Determining the molecular basis of currently uncharacterised forms of epidermolysis bullosa

Contents:

Investigator: Professor John McGrath, Professor of Molecular Dermatology
Co-applicants: Dr Joey Lai-Cheong, Dr Jemima Mellerio and Dr Michael Simpson

Institution: Dermatology Research Laboratories, Floor 9 Tower Wing, Guy’s Hospital, Great Maze Pond, London SE1 9RT

Grant: £87,792 (01/11/2011-31/03/2014)

Lay summary

An exciting, powerful new tool that improves our ability to read the order of or “sequence” human genes is now being employed in research in EB, opening up significant possibilities of increased understanding of the underlying genetics of the condition. This will improve diagnosis and, in the long-term, contribute to research that is looking for a treatment for EB. In addition, genetic information is invaluable in counselling couples at risk of having children with EB and allowing prenatal testing in high-risk situations.

Many diseases are caused by abnormal behaviour of a gene – it is said to have ‘mutated’ or changed. Identifying the gene(s) associated with a disease provides a launch-pad for improved diagnosis and developing better, more effective treatments.
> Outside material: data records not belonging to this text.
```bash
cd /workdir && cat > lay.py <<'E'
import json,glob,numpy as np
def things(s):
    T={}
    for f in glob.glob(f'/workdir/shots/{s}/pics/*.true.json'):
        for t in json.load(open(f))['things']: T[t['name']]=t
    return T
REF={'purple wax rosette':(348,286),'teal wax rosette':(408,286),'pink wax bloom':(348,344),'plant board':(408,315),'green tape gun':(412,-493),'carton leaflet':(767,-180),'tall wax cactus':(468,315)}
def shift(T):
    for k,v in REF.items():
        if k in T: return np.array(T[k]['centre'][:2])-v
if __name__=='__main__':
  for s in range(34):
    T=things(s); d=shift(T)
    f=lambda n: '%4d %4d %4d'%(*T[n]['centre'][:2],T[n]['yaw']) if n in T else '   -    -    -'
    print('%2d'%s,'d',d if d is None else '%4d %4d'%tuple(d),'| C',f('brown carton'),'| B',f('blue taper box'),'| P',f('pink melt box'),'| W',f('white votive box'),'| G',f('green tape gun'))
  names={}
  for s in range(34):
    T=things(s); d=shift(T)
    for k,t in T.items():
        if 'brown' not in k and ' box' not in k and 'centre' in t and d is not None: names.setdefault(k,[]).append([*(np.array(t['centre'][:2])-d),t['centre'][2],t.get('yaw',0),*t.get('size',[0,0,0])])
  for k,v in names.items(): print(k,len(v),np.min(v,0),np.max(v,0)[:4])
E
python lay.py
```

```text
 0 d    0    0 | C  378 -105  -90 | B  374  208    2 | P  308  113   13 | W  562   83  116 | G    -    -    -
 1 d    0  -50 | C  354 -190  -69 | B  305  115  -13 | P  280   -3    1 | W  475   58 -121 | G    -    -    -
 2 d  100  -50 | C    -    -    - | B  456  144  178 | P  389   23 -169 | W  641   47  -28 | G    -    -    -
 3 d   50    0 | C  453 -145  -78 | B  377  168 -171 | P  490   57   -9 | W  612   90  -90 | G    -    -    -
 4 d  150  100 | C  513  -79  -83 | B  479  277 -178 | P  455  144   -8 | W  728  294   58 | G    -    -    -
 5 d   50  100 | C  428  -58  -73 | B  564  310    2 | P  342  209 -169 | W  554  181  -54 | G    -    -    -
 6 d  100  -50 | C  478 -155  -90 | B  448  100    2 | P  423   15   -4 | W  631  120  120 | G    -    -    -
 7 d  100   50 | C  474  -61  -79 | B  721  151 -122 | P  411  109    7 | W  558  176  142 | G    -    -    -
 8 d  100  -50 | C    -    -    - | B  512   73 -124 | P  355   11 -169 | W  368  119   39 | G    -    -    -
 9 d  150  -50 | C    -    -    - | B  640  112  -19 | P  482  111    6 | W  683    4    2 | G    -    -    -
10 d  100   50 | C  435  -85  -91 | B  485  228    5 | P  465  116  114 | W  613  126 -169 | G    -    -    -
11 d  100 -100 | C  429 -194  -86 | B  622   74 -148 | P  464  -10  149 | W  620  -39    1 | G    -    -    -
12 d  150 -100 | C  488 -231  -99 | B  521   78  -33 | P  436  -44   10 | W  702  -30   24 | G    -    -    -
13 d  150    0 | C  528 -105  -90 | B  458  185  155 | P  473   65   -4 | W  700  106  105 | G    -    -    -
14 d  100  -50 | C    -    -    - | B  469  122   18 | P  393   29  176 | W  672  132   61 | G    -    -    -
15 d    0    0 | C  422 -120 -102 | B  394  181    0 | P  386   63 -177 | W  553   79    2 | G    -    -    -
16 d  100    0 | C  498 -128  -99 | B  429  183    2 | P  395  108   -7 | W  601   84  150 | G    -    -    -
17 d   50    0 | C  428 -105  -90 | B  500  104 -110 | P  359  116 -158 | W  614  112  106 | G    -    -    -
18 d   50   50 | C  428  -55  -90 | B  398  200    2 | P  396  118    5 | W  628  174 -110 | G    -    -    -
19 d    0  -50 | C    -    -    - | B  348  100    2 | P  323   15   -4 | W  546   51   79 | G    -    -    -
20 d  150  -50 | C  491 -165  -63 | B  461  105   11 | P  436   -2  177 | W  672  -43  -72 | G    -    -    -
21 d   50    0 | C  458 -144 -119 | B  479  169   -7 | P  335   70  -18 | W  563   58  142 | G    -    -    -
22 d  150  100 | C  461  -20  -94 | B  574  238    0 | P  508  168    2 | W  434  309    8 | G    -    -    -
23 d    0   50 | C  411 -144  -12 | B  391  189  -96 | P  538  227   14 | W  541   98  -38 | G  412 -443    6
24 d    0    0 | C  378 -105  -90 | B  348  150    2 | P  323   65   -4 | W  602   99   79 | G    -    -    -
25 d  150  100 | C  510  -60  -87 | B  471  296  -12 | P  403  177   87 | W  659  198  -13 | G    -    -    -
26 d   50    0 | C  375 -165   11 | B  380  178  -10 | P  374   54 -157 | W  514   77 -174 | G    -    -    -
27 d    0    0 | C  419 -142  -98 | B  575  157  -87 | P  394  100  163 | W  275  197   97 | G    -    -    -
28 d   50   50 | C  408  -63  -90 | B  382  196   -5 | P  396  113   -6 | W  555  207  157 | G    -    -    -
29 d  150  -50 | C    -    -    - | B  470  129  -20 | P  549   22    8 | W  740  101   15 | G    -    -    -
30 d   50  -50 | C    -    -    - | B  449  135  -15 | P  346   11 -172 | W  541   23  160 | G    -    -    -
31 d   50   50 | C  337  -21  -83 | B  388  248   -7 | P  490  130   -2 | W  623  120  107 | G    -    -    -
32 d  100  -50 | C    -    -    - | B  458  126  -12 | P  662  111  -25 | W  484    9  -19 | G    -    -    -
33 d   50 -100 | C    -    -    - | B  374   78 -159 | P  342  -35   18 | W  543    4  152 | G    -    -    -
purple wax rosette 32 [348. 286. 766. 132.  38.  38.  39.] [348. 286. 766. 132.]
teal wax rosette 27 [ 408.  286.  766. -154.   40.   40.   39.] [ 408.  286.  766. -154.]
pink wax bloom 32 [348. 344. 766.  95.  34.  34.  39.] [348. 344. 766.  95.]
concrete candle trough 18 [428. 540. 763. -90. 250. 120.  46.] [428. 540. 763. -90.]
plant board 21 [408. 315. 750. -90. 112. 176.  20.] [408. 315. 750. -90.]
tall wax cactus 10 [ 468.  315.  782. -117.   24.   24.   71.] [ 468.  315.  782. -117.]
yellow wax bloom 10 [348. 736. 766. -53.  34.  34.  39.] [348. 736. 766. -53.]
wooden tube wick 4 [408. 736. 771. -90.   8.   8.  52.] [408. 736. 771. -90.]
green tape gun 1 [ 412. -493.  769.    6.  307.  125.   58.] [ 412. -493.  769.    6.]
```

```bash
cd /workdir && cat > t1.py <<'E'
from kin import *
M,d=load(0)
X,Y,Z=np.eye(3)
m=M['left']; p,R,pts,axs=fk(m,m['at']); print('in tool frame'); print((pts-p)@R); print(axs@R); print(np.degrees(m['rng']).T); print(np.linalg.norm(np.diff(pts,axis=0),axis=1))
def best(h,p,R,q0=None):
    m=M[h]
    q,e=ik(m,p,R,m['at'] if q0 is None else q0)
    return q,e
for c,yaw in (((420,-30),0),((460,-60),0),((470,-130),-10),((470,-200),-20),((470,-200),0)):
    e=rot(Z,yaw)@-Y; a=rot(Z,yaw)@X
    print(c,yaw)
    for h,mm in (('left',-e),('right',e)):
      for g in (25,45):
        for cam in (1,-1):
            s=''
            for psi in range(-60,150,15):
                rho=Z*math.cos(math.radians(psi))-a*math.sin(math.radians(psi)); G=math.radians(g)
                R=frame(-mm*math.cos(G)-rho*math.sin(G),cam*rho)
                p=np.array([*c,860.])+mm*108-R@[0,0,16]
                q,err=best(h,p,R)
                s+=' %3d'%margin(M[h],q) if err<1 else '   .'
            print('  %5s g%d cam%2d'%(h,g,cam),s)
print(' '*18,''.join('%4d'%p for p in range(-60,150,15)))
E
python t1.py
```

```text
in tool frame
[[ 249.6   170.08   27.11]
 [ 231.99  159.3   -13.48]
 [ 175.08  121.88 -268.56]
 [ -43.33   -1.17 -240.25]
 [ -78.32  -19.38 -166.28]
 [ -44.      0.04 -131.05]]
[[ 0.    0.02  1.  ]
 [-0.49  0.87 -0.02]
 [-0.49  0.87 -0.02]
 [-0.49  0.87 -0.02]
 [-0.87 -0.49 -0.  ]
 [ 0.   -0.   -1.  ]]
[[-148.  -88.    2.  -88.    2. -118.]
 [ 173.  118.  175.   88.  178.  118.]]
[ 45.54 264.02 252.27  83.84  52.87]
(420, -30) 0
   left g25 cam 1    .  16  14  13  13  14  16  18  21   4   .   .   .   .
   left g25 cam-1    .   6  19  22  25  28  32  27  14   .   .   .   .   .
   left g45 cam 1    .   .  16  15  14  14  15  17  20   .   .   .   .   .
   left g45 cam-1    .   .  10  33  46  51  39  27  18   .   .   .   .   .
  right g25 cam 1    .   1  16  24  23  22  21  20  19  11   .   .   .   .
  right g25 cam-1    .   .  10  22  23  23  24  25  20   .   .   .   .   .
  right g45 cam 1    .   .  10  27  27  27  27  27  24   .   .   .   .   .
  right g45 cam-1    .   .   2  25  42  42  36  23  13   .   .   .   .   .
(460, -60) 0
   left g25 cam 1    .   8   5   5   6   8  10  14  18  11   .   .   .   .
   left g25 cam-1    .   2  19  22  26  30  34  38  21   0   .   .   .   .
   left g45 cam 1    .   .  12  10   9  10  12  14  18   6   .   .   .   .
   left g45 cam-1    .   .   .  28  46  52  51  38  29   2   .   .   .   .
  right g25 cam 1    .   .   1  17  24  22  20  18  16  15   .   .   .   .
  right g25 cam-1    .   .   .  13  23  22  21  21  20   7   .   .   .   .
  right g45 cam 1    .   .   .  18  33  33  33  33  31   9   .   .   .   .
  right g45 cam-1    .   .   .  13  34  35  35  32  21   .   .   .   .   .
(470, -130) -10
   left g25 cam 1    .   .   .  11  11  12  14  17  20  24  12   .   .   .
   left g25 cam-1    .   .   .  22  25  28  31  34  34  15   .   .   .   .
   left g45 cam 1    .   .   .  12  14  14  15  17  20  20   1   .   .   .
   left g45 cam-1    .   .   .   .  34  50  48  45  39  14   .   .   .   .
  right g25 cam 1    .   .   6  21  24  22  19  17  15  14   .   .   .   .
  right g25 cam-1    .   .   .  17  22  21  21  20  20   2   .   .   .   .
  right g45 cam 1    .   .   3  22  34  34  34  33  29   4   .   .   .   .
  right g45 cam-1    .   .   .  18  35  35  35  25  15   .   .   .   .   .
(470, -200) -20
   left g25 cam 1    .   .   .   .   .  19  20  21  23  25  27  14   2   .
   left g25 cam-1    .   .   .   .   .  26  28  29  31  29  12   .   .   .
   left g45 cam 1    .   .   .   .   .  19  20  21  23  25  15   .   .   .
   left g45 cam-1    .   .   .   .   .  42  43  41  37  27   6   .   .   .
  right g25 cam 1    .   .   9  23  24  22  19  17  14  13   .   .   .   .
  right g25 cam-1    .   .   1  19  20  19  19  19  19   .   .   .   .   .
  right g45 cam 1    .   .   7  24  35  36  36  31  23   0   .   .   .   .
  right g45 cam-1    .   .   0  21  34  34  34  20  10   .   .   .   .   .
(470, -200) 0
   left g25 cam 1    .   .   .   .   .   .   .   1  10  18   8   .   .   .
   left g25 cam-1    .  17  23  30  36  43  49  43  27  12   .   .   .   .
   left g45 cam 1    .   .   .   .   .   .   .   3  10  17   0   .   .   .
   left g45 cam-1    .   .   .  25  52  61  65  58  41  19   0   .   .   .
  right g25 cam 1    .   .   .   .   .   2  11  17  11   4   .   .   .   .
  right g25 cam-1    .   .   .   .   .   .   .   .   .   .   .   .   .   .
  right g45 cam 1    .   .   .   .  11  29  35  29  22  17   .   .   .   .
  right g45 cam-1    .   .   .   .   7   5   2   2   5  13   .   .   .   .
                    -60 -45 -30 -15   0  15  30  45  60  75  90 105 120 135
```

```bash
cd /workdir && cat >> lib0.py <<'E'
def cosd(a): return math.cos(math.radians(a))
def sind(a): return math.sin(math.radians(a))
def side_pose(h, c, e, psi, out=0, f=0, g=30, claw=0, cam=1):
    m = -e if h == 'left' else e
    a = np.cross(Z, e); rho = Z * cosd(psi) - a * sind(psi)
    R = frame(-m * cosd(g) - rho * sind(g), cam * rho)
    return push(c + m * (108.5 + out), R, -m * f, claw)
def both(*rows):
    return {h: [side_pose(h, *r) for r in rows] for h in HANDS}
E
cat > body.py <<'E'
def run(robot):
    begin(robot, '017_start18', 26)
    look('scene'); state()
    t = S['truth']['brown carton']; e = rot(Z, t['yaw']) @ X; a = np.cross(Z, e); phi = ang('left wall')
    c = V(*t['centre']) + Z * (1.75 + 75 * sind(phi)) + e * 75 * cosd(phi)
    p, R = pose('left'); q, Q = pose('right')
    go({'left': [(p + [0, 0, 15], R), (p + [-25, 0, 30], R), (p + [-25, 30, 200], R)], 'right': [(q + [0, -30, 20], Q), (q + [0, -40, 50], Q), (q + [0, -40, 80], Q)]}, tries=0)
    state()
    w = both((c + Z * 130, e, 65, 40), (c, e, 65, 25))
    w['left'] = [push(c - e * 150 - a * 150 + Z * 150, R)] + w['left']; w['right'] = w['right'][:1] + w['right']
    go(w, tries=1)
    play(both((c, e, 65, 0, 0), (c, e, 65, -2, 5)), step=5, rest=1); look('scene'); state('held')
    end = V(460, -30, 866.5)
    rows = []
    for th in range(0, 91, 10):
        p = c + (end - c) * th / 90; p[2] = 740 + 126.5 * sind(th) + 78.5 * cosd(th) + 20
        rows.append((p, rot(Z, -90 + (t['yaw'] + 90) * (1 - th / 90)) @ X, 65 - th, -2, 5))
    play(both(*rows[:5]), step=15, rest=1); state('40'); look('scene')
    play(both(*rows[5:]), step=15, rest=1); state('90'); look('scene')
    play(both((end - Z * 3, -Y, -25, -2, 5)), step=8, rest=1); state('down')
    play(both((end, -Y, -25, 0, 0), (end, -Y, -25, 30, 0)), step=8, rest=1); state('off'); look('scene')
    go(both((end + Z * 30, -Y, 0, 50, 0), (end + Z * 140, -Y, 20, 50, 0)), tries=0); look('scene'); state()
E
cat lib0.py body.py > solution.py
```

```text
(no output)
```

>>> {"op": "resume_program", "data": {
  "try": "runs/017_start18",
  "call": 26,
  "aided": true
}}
EB presents quite a challenge, since it is a complex condition occurring in different forms; to date18 different genes and over 1,000 different mutations have been identified as being involved.

An important step when someone is first thought to have EB is an accurate and rapid diagnosis; genetic profiling makes this possible. But while the profile of some families with EB has been established, for many individuals/families the genes involved remain a mystery and no diagnosis is possible. This new technique, called ‘whole exome sequencing’ (WES), will - it is hoped - allow the genetic problem in these people to be revealed (all of our genes together are called the genome; the exome is a very small part of the genome, but carries most of the mutations important in certain disease conditions).

This study aimed to use WES to look at 20 families with unclassified forms of EB to try and discover the relevant gene(s) and mutation(s) involved. The first results have been published in a prestigious medical journal (British Journal of Dermatology) in summer 2014.

What is important about this research

Previously, genes were identified by taking a skin biopsy and blood sample, followed by several complex laboratory investigations which did not always give a clear-cut answer. This current study showed that WES can identify mutations more simply, cheaply and accurately using just the blood sample. So previously undiagnosed patients can be classified and appropriate treatment can be rapidly instigated; doctors also have important information for genetic counselling. The added bonus was that a new form of EB was identified, extending our knowledge of the condition.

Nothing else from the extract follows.